Comunque va tenuto presente che questo Erdogan, eletto a maggioranza, benché discussa, al governo della Turchia, è lo stesso che da quando è al potere è andato man mano costituendo una dittatura strisciante, soffocando ogni voce di opposizione, incarcerando e inibendo scrittori e giornalisti. È lo stesso che dall’oggi al domani ha cambiato fronte di guerra, che pure ha fatto affari con gli assassini dell’Isis, che ha perseguito una politica estera di ricatto con l’Europa con la scusa dei migranti. È lo stesso che ha imposto il velo alla moglie, che in definitiva si è prefisso d’imprimere una svolta antilaica alla società turca, certo convinto che il fanatismo religioso, specie se di massa, rende il potere forte e inattaccabile.
Ora, dopo il fallito golpe, questa convinzione gli si sarà fatta più radicale, e intanto, mentre la Turchia rischia un’involuzione secolare, lui, dimentico che un uomo di stato costruttivo del futuro, non si lascia mai trascinare dalla rabbia inconsulta, ora colpisce indiscriminatamente oppositori e ritenuti tali, e sta imboccando una strada senza uscita, che è quella del terrore dittatoriale, la cui previsione di fine non può essere che tragica. Fu così anche per Hitler, che pure ebbe plauso da masse oceaniche.
Tutto questo però rattrista assai di più, se si pensa che è accaduto ed accade con le cancellerie europee ed americana che sono rimaste a guardare e ad attendere; anzi, il che è peggio, con delle reazioni alquanto labili e con il solo avvertimento che basta che non si ricorra alle impiccagioni. Ed invece di concordarsi per approntare delle politiche intese ad isolare la Turchia, ora che ha addirittura dichiarato di sospendere ogni intesa sui diritti umani (dichiarazione che vuol dire ritorno alla barbarie), si comincia a pensare come venire ad altri accordi, pensando di salvare le convenienze immediate. Quelle, ad esempio, di mantenere delle basi, di far barriera contro i migranti, visto che costituiscono un problema che l’Europa non sa risolvere. Insomma è ancora l’imbelle egoismo degli interessi degli stati occidentali a guidare la mediocrità della politica estera dell’Occidente, senza nessuna idea su quali principi essa debba sostenersi. Dunque ancora una volta la grave faccenda nostra è che attraversiamo un’epoca in cui la politica occidentale non ha più fede in principi sostanziali da difendere, procede senza idee portanti, senza una filosofia dell’avvenire che implichi anzitutto la tutela energica di quanto già realizzato a pro dell’uomo. L’Occidente illuminista e libertario oggi ingoia con facilità i mali che fuoriescono nel secolo e tollera accordi pure col diavolo sulla base del bieco teorema: purché siano salvi le finanze e i mercati. È senz’altro crisi di cultura umana. Ed anche per questo può accadere che gli occidentali vengano ammazzati mentre con la pancia e le tasche piene passeggiano sul lungomare.

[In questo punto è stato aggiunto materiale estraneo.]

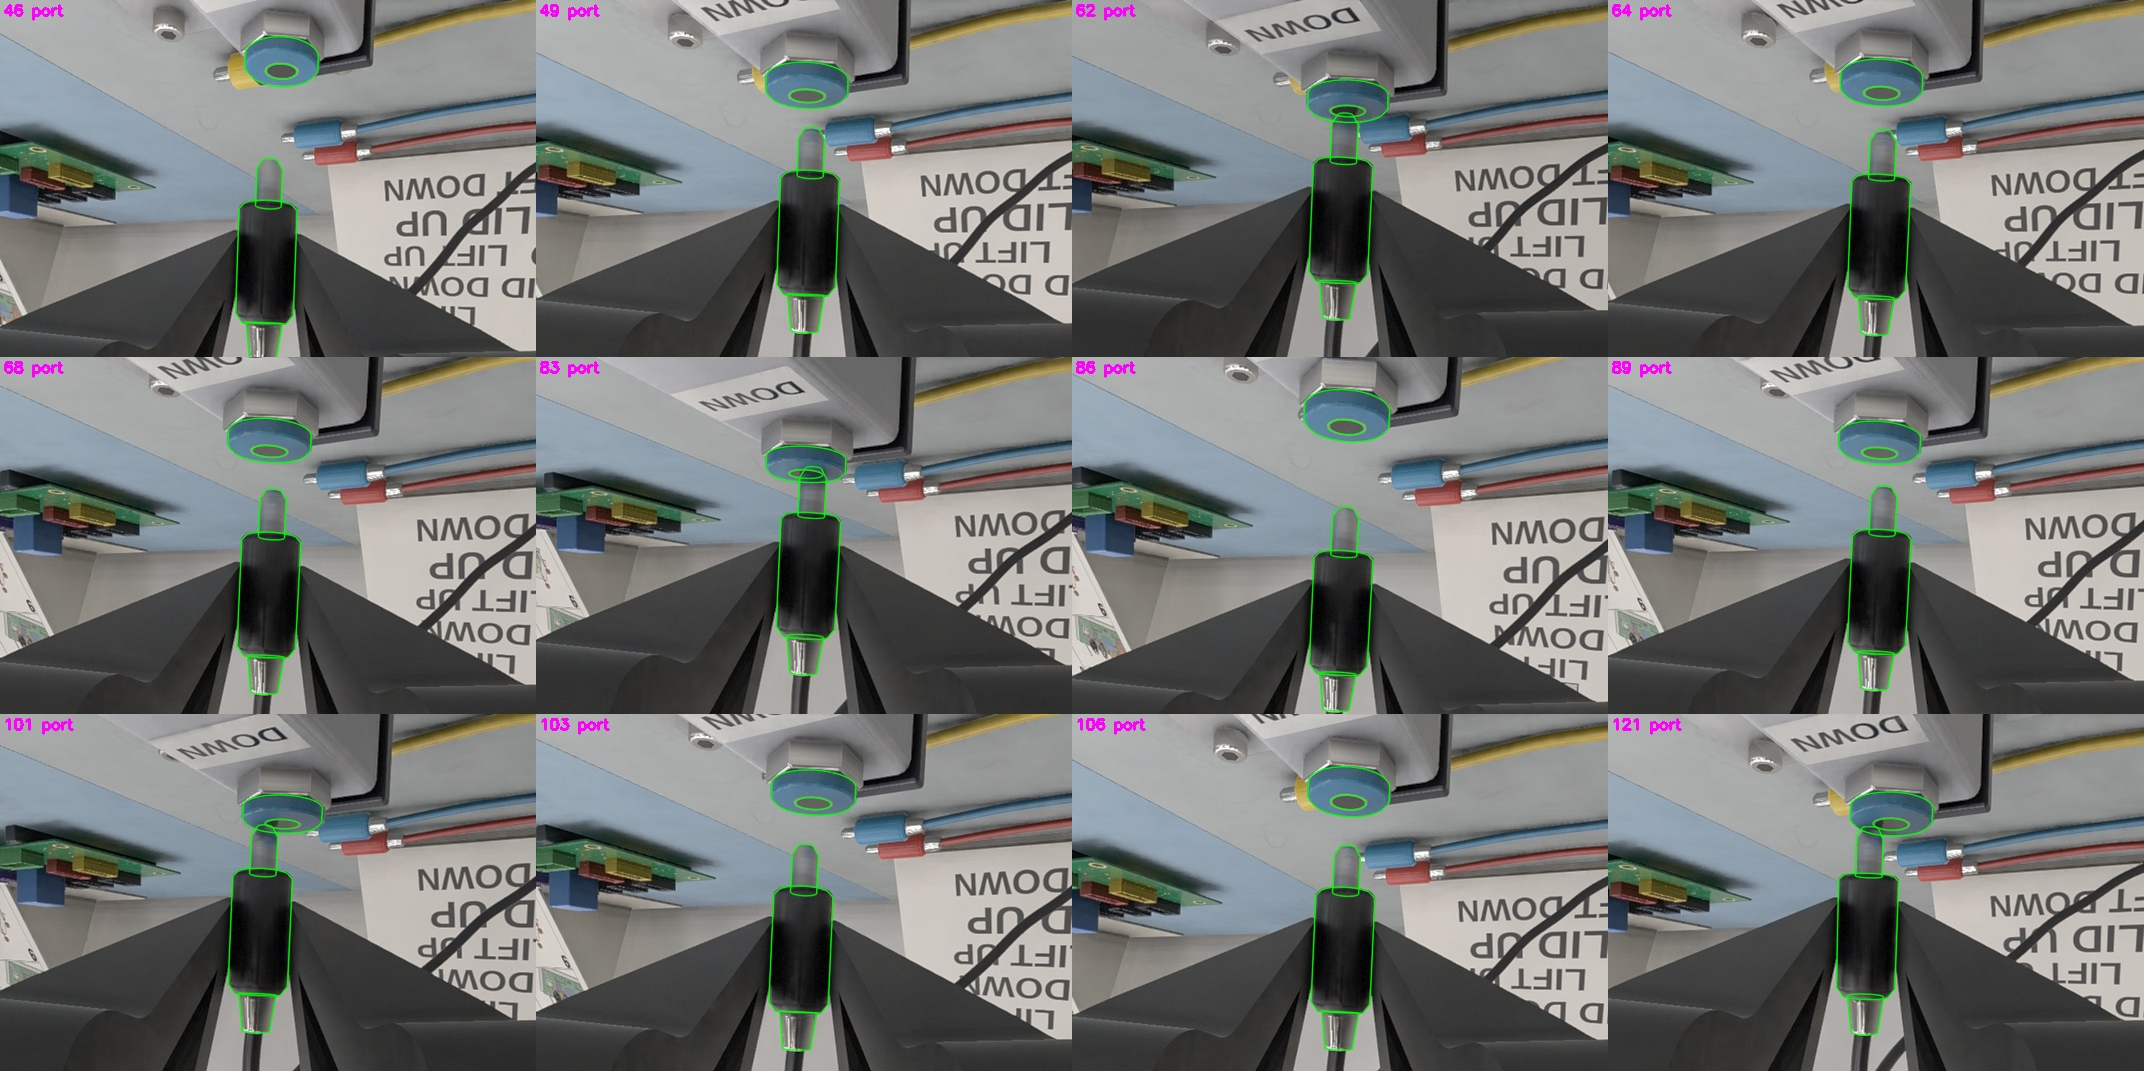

Se, dunque, la crisi di cultura ha solo blande risposte alle offese contro la dignità umana, contro di essa dovrebbero alzare la voce perlomeno gli intellettuali. A fronte di quanto sta accadendo in Turchia ci si sarebbe aspettata qualche loro levata di scudi. E ci si attendeva e ci si attende l’organizzazione di manifestazioni di pacifica ma chiara protesta difronte alle ambasciate della Turchia in tutto il mondo civile. Ci sono ancora i comitati per la giustizia, i raduni per la civiltà nel mondo? E ci si attenderebbe la diffusione di un manifesto degli uomini di pensiero, degli scrittori, contro il rigurgito di barbarie che si sta tragicamente consumando. Ci sono ancora gli intellettuali? Ma se nulla si vede e nulla si fa, vuol dire che davvero la civiltà occidentale non sa difendere più i suoi principi base, non ha più uomini di pensiero che contano ed è ormai davvero senza speranza.
ELIO GIUNTA BIOGRAFIA:
ELIO GIUNTA poeta, scrittore palermitano. Vanta lunghi decenni di attività come docente di letteratura e come critico ed opinionista su quotidiani e riviste. Ne fanno fede numerose pubblicazioni, tra le quali da considerare di maggior rilievo: Dacci oggi la nostra mafia quotidiana, Penultima lezione, Elogio del pessimismo, Il diritto al disprezzo, Antologia del pensiero scomodo, Ripensare l’unità d’Italia, Dal dì che nozze, tribunali ed are-Saggio sulla crisi della civiltà contemporanea. Di rilievo anche le monografie d’arte: Caravaggio e Lyssenko, Gauguin e Christolubov.
Tra le sue opere di poesia più note: Recuperi possibili, Bivacco immaginario, Filottete, Dai margini inquieti, La mia città. Si legge in un suo scritto: “ Non si è poeti perché se n’è avuta investitura o perché qualche amico o conoscente prestigioso ti ha esaltato o ti esalta sui giornali che contano. Lo si è perché si è in possesso di un io destinato ad offrirsi agli altri, esprimendosi con gl’ingredienti letterari tipici della poesia: l’immagine, l’icasticità sonora della parola. Ma se quest’io va agli altri, cioè appunto si esprime, vuole essere portatore di qualcosa, per esempio, di una più acuta interpretazione del tempo. Per quanto mi riguarda l’io del poeta filtra il tempo nel tempo; e non credo ci sia poesia di spessore, se essa non coincide con la filosofia del vivere il tempo, del soffrire il tempo, del dannarsi nel tempo auspicandone qualche riscatto. Magari se n’è sconfitti, ed io sarò pure uno sconfitto, ma nel campo di battaglia lasciato dal mio vivere e pensare, ci sono dei resti da contemplare: amore, comprensione tradita, vane attese. E’ la mia poesia.”
Da ricordare anche alcuni suoi titoli di narrativa: I moralisti, Storie d’amore, Seminario dell’adolescenza, Dal diario di Orazio Cantelo.
E’ stato fautore per diversi anni degli incontri a Palermo con alcuni tra i più illustri protagonisti della letteratura del secondo novecento, con i quali aveva frequenza, della quale ha dato testimonianza nel pamphlet Romanzo letterario palermitano.